どの時間帯でもいいから、「1日30分の背筋運動」は、自分にはどうしても必要である。

足先のしびれはかなり治まったが、手のしびれはまだ治まってはいない。しかしこの症状のおかげで、それまで思いもしなかった「背筋運動」というストレッチを習慣化(まだ2ヶ月半ほどだが)することができた。

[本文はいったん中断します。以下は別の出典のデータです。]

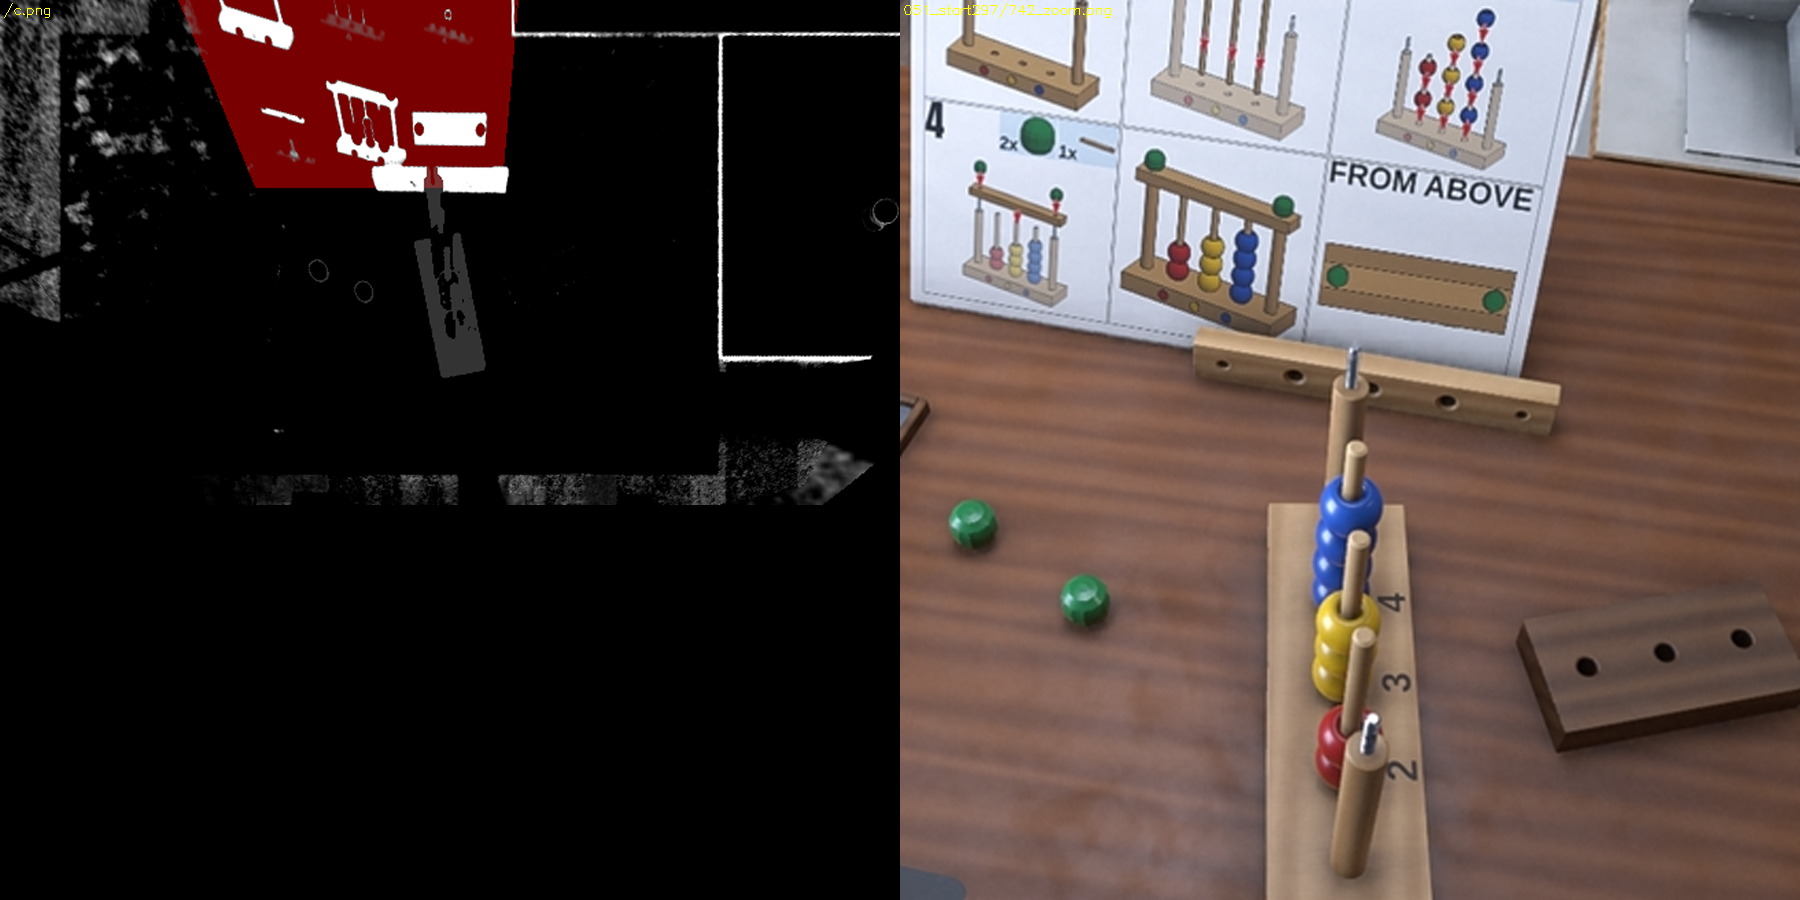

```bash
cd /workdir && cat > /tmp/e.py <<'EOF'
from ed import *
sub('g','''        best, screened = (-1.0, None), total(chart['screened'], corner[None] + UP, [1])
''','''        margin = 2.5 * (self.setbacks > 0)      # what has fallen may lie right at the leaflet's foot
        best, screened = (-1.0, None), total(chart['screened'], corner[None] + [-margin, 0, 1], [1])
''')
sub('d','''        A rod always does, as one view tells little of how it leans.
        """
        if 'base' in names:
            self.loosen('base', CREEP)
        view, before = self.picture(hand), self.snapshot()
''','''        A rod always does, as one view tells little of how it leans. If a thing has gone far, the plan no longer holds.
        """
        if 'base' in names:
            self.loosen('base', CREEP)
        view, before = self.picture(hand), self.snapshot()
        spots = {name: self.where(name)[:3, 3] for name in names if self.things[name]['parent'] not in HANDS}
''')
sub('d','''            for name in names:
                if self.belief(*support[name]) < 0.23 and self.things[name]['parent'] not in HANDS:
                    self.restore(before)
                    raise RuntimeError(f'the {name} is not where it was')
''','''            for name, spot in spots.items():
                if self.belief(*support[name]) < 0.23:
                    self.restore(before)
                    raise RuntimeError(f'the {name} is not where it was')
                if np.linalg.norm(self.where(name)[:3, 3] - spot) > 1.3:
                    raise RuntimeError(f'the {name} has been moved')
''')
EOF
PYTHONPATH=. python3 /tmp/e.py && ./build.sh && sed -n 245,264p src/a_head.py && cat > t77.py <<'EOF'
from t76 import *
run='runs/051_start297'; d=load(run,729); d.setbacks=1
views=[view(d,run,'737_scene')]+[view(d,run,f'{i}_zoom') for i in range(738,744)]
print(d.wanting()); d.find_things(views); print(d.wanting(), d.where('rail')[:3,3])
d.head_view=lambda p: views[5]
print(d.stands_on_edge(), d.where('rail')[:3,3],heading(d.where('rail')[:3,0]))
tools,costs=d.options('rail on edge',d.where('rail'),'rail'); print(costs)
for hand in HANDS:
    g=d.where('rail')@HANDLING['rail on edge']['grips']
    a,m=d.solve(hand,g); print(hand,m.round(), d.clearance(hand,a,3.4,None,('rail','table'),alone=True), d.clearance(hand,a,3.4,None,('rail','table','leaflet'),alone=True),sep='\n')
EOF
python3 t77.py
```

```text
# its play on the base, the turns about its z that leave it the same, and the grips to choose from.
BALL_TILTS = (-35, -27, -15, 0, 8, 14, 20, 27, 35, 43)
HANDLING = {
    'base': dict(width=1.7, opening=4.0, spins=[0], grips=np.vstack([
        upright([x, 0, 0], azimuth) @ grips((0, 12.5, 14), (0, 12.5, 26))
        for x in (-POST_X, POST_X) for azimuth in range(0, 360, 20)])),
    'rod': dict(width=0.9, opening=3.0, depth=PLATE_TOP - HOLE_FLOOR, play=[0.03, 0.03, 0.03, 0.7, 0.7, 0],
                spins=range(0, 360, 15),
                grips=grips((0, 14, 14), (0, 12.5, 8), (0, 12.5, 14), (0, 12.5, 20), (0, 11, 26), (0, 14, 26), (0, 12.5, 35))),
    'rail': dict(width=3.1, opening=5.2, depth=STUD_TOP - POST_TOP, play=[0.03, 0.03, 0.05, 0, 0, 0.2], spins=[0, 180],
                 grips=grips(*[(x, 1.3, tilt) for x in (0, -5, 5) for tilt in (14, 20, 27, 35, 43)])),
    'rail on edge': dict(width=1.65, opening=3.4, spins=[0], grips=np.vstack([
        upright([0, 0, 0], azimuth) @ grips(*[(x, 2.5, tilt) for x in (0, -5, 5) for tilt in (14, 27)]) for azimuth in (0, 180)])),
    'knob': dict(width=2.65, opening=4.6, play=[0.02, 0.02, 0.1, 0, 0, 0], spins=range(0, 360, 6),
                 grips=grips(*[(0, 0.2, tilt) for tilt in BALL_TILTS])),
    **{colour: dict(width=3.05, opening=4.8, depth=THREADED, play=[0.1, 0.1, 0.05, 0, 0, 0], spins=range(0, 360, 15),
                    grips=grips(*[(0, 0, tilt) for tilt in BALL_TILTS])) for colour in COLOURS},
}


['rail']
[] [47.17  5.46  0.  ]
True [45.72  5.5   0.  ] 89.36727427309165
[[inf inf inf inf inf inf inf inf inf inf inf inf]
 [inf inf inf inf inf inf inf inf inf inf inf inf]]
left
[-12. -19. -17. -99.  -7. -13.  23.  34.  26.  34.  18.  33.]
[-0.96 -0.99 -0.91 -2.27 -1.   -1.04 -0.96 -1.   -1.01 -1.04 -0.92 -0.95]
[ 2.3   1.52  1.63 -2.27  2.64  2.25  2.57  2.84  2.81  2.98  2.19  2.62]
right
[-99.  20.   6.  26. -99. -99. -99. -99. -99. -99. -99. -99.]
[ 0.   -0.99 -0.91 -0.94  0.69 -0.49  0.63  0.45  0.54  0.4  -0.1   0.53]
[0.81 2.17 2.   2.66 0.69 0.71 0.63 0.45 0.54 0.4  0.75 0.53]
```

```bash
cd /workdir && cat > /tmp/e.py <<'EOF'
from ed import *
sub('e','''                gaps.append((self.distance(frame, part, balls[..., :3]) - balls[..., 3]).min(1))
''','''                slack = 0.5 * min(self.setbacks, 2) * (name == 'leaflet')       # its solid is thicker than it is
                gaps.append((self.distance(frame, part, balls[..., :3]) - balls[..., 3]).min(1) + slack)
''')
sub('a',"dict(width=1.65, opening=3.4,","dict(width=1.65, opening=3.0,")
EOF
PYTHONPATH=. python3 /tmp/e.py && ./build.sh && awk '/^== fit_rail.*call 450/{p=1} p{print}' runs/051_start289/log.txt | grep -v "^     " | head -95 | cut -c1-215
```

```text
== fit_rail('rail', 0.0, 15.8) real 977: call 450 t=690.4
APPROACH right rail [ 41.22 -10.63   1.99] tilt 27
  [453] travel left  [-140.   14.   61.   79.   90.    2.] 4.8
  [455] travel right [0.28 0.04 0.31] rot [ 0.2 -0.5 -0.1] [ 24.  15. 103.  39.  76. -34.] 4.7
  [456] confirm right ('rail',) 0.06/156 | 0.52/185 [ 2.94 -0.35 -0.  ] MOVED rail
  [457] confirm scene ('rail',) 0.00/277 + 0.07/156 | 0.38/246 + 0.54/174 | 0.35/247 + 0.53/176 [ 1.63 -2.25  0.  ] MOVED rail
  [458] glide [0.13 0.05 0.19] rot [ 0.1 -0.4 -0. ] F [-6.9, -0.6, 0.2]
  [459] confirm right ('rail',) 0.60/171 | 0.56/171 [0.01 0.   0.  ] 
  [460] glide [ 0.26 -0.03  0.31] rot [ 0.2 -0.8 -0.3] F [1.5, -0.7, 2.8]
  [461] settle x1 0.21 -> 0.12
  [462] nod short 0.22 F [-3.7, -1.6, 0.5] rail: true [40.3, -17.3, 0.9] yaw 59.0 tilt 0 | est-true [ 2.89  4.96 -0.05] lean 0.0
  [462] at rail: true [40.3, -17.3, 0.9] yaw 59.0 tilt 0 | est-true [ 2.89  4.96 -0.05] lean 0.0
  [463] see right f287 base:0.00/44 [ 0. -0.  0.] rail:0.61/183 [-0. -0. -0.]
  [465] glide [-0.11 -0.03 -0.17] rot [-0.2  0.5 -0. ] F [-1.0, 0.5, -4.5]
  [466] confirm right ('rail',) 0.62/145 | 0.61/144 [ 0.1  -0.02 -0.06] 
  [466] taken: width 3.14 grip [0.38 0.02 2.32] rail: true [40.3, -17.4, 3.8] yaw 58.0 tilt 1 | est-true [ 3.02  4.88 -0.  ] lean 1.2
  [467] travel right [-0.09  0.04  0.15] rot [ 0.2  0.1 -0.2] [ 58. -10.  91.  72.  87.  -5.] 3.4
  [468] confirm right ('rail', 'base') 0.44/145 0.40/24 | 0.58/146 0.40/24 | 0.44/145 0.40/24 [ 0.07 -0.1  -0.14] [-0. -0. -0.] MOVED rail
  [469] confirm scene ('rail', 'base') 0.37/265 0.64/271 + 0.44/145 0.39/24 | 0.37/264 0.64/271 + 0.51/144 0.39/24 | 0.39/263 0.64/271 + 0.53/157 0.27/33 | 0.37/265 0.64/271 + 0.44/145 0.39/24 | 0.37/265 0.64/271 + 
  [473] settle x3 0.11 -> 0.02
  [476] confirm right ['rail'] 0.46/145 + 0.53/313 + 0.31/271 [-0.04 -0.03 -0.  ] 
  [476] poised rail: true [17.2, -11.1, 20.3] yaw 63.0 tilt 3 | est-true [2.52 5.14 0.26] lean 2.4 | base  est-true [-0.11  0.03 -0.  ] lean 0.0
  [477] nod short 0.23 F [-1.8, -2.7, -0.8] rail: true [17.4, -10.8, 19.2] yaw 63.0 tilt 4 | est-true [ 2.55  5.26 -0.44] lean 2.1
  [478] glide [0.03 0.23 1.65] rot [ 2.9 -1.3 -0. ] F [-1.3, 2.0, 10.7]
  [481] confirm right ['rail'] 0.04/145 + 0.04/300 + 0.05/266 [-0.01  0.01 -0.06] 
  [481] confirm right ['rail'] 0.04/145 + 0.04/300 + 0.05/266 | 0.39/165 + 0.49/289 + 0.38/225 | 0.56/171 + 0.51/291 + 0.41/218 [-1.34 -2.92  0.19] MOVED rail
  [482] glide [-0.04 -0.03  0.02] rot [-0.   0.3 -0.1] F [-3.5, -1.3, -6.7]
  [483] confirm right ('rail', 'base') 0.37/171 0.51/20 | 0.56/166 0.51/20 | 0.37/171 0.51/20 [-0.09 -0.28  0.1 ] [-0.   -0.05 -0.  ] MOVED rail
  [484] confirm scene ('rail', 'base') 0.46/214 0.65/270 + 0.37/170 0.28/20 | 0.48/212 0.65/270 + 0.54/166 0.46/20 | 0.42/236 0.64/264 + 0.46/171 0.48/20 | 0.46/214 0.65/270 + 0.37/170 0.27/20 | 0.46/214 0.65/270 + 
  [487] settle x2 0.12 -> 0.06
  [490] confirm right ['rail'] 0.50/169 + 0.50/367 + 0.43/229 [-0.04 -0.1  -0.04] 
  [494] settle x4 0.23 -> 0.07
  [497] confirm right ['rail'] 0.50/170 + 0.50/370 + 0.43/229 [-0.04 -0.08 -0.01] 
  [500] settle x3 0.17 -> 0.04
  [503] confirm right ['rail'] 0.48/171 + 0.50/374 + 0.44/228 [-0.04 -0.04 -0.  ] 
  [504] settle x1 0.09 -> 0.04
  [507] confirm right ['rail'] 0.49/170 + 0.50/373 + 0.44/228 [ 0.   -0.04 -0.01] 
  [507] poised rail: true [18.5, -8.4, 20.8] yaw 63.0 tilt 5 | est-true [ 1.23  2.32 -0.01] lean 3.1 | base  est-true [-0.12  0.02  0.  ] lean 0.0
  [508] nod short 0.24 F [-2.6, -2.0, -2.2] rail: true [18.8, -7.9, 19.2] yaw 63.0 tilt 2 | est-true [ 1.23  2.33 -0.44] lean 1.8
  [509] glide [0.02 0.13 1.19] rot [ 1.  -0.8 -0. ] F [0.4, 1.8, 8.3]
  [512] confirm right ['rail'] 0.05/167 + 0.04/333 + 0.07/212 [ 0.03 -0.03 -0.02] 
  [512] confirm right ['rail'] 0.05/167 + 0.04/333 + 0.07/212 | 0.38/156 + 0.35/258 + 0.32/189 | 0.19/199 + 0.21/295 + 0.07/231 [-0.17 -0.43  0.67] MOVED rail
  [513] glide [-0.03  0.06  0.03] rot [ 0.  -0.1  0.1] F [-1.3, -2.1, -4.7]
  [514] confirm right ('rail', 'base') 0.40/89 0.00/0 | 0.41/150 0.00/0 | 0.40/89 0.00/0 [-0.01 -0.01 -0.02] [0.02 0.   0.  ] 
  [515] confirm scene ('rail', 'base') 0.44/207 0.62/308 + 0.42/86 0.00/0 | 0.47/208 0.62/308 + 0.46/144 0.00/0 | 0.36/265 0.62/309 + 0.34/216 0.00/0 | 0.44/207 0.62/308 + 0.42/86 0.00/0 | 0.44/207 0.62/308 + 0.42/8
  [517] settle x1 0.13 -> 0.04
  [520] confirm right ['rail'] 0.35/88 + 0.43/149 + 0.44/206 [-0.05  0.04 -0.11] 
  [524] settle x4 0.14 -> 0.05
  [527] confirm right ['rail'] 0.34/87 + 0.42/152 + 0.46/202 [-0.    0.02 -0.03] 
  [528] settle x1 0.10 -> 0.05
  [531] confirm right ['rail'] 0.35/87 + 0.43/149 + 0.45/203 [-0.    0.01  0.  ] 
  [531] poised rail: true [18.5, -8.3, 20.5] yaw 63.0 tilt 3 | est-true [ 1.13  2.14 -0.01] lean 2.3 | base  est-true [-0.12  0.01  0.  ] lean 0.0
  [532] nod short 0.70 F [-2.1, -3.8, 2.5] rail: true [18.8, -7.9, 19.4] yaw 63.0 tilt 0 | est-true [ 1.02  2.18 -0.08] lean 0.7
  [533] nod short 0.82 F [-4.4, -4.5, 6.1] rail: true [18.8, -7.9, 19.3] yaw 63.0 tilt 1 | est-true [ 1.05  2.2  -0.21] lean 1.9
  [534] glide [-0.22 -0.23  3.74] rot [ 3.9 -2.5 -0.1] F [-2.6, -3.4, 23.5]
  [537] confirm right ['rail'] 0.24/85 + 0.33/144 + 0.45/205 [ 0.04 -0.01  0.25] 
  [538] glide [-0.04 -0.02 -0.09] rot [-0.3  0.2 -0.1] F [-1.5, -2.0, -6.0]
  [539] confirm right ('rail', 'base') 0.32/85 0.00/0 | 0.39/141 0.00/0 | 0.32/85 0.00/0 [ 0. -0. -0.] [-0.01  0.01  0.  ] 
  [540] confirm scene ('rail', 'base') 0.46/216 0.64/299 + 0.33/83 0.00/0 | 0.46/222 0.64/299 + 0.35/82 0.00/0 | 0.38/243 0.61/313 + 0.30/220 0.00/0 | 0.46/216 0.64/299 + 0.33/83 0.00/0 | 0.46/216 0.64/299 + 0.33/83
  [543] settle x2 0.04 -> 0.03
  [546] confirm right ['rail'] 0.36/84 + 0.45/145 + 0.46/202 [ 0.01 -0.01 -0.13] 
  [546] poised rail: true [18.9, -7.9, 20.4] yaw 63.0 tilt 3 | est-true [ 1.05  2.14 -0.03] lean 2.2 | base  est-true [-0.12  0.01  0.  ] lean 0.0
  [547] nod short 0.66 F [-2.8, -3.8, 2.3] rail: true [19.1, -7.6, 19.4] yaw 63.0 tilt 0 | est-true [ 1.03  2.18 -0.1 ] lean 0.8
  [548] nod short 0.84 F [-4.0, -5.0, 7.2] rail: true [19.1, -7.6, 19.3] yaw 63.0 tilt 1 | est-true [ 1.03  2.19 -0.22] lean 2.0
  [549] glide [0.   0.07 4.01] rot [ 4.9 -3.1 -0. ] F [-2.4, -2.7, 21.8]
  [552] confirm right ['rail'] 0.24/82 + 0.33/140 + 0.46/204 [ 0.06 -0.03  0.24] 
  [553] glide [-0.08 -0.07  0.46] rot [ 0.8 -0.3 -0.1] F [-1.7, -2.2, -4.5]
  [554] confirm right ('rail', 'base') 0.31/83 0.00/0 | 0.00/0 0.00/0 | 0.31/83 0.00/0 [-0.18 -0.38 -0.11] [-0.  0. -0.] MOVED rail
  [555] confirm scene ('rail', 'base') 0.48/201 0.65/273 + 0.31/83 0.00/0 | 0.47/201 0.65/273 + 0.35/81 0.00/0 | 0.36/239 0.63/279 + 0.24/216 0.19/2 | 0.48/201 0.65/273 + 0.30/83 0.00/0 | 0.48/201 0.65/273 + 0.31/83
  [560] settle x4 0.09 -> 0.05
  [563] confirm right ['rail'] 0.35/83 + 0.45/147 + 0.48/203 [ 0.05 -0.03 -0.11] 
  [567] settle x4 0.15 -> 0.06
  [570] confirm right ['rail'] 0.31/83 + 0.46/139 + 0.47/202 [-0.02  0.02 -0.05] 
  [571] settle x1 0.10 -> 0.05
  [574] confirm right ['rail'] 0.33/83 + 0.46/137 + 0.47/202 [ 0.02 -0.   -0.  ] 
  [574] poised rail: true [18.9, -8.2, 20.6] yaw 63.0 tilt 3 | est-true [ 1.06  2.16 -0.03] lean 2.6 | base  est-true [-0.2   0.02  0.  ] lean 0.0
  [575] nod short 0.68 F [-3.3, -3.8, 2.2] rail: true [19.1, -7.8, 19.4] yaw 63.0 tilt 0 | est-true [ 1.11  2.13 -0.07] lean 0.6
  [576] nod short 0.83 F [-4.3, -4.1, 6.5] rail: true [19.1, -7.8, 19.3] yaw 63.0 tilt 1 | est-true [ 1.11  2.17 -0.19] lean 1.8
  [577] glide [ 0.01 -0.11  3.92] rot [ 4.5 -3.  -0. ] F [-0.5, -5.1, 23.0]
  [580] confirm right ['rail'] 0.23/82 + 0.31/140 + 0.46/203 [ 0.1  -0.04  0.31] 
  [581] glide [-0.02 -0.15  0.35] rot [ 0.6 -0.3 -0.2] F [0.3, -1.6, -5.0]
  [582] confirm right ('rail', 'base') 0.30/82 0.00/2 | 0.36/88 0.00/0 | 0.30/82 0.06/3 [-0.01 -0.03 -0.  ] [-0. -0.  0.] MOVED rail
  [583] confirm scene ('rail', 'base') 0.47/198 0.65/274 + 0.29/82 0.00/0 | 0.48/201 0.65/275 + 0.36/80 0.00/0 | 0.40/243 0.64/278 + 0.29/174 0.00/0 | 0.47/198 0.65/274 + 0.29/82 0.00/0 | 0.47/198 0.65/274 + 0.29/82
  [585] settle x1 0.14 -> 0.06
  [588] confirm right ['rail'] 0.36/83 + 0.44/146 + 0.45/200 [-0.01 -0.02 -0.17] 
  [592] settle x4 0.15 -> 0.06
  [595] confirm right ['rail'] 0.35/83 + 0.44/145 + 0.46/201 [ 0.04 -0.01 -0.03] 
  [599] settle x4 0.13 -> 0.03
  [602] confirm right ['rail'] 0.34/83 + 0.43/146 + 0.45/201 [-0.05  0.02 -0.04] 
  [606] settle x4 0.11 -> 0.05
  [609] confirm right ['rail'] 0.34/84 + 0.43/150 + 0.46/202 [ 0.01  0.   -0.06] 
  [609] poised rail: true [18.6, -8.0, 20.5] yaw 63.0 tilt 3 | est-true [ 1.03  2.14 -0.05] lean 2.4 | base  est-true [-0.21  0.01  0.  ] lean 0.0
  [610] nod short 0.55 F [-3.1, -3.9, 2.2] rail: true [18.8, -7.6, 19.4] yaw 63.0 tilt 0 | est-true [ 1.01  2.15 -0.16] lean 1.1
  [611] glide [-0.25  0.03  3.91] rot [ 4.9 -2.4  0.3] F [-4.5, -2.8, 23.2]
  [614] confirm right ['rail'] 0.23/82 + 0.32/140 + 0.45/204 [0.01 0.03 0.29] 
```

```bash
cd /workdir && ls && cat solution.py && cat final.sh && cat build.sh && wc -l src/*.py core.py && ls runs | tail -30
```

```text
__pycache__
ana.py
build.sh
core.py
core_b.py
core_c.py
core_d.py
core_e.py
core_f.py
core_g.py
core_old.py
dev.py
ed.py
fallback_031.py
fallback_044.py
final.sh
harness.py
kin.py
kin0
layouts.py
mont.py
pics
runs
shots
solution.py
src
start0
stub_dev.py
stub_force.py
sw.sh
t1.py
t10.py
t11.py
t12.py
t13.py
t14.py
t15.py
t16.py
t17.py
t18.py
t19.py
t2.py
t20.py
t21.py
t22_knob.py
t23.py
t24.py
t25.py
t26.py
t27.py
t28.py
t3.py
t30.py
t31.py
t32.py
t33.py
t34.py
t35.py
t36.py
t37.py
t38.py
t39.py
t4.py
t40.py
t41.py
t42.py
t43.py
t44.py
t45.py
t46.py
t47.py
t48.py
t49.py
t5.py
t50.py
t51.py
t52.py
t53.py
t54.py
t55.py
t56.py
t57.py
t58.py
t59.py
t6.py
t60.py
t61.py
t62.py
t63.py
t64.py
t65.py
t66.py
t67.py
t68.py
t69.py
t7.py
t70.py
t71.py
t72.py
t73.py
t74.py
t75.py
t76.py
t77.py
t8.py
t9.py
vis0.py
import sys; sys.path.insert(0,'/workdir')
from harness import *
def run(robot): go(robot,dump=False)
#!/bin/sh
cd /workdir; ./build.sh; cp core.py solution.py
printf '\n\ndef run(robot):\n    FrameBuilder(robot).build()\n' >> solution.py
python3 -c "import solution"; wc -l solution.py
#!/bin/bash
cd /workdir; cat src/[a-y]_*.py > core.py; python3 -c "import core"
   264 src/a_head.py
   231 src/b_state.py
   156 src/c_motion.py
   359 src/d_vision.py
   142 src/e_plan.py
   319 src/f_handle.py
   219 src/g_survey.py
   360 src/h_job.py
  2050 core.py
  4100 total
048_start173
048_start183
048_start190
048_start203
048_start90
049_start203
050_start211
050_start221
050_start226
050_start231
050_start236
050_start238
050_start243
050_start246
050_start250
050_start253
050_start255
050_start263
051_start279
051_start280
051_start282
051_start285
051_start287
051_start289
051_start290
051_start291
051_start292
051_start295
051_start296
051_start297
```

背筋運動は難しい動作はなく、器具もいらないし、おもしろみもない。

おもしろみはないが、楽しく繰り返すことができている。

それはなぜなのか。

身体の動きが以前よりスムーズになっていると感じるから。

1日パスすれば健康寿命が1日短くなると感じる。


今日は風呂に早く入り、8時50分頃から9時30分頃までした。背筋運動だけでなく、腕立て伏せ5度×4回=20回と、ジムボールに背中をのせ、へそを上げるようにして、足と頭は畳につける。この姿勢が農作業とは逆で、5分ほどそうしていると、体がリラックスして背中が伸びるように感じる。

ジムボール(フィットネスボール)は直径が55センチと65センチの2種類あり、どちらも千円前後でホームセンター等に売っている。ジムボールはもっぱらこの姿勢のためだけに利用している。


夜中に何回も目が覚めたら困るので、昨晩は背筋運動と腕立て伏せは止め、「ジムボールに背中のせ」だけをして寝たら、いつもよりよく眠れた。

強いストレッチは寝る2時間ほど前に終わらせたい。


還暦を過ぎたら、自分に合うストレッチ法を見つけて、1日30分、毎日続ける必要に迫られる。


「自分にあうストレッチ」とは、何でもいいからとにかく始めて、続けれたら、それがあなたに合う方法と思う。


「1日30分の散歩を惜しむものは病床の10年をもつ」、これはイギリスのことわざだそうです。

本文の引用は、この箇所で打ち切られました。